2 - Como é óbvio, estes factos não nos permitem concluir que tudo é um mar de rosas nas autarquias eleitas democraticamente, porque, mesmo em democracia, não deixa de haver egocentrismos, incompetências e oportunismos, porque o povo, por razões diversas, pode deixar-se condicionar nas suas escolhas e eleger os menos competentes e os mais corruptos ou oportunistas.
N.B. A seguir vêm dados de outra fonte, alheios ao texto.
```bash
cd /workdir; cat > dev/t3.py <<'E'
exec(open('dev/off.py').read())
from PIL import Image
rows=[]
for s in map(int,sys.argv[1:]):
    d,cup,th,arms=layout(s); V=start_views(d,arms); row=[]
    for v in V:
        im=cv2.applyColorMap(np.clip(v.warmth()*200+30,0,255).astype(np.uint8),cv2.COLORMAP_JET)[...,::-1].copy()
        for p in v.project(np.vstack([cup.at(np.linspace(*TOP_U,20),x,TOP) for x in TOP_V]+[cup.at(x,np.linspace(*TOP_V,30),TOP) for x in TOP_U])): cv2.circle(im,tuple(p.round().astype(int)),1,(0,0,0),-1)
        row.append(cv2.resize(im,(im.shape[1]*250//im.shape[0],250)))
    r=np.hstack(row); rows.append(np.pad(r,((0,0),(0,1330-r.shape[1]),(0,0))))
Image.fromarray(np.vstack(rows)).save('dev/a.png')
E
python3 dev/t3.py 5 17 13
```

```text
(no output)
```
Só que os corruptos e desonestos da democracia não deixariam de tentar a sua sorte se vivêssemos num regime de ditadura como o anterior ao 25 de Abril, e cada um pode imaginar o que um corrupto de hoje não faria numa ditadura, em que não há oposição, nem liberdade de imprensa, nem o direito de criticar os governantes e seus acólitos e muito menos de agir judicialmente contra os governantes e seus subalternos incompetentes e corruptos.
Por outro lado, em democracia, há sempre a oportunidade de, nos actos eleitorais seguintes, emendar o erro e substituir quem nos desiludiu, o que não era possível na ditadura.
Por tudo isto e tendo em conta tudo o que as diferentes regiões conseguiram através do Poder Local, só podemos felicitar-nos pela sorte que temos de viver em democracia.